从范宽的三段式到倪瓒的三段式以及之后明清的发展,绘画的发展几乎与中国园林的发展保持一致。从分析《蜀道图》切入,比对现存日本园林及中国明清园林,王欣感叹:如此陌生,却又一如往昔。日本园林大多仿照唐宋园林以山水为主题,面积较大,建筑只是作为点位零星出现。而明清则是建筑四面围合,中间“空出”自然,好似“碗内的自然”,可参照苏州半园、鹤园。
▲ 砖雕中的“咫尺天涯”
那么,园林中为什么需要折廊?以《金瓶梅》中插图及砖雕为例,王欣认为建筑被折为“之”字形是源于叙事的目的,相当于事件发展的“前场”、“中段”、“结尾”。甚至在3公分的砖雕中,也要造出“咫尺天涯”。“高远”发展到明清,表现的恰恰就是自下而上的叙事关系,“之”字形的转折更利于事件的铺陈。为此,王欣也特别为中国美术学院建筑艺术学院大二学生布置了“角钢形”的结构凭借住宅的设计任务,以期学生能够体会“高远”自下而上的叙事铺陈。

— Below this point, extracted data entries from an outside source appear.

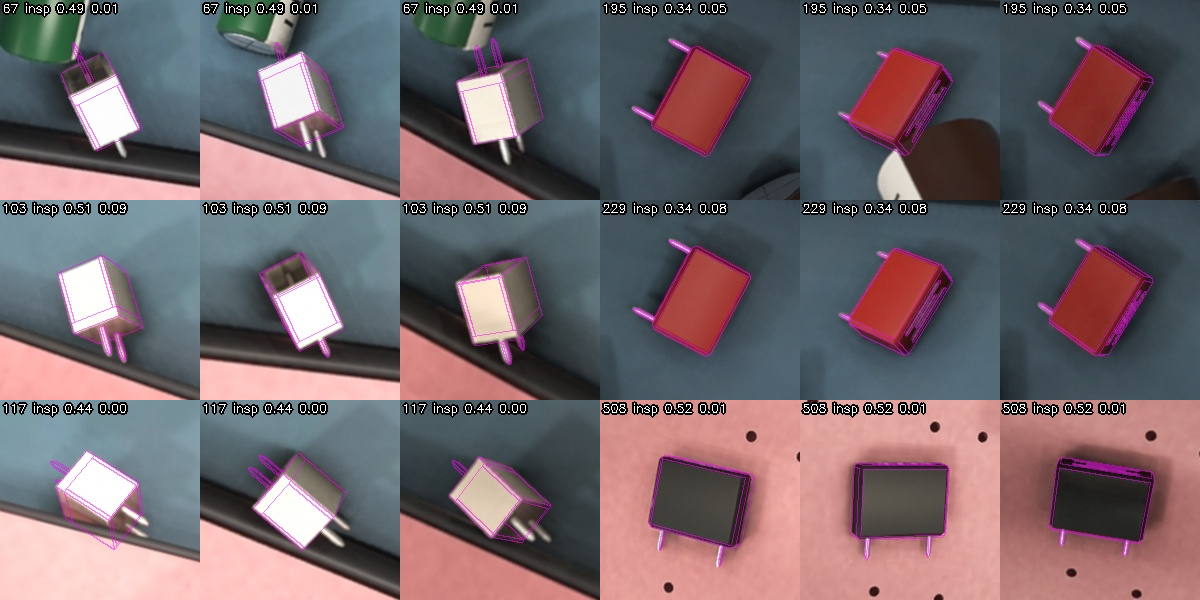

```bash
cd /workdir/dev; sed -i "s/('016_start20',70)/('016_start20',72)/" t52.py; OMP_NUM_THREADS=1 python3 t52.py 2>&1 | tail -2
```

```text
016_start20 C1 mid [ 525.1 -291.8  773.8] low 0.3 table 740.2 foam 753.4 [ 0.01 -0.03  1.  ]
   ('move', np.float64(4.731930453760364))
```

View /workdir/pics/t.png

实际上,“三远”并非决然对立,如果把“高远”放平,以特殊的视野来体验,便会转化为“平远”;同时,“高远”自下而上的叙事也并非表达如登山一般的垂直空间,而应该被理解为描述纵深的“深远”。
▲ 沈周《雪山图》局部
沈周的《雪山图》是表现“平远”的长卷代表作。王欣认为,画面的边界的作用并非压扁景框,而是作为事件起始点和消失点,相当于园林中的围墙。这个围墙是一个生发的面,也是一个逃逸的面。
身体性的体验——假借山水的“烟云供养”
▲ 王欣讲担当作品
在王欣看来,绘画当中山水的意识改变和园林当中最重要的东西——假山——有关。为什么叫假山?“假山”中这个“假”某种意义上其实是“借”的意思,就是我借山而来。其实是一个转换问题,如果你把这个山缩小成一个小小的土坡,那其实跟人是没关系的。所以,真山水真正跟人发生的关系,是身体感受到的东西,你只要把人和山水之间的身体性的体验带到园林中来,实际上你就是把山水带进来了。这不是一个形象、体量的问题,也绝非视觉上的问题,是身体的问题。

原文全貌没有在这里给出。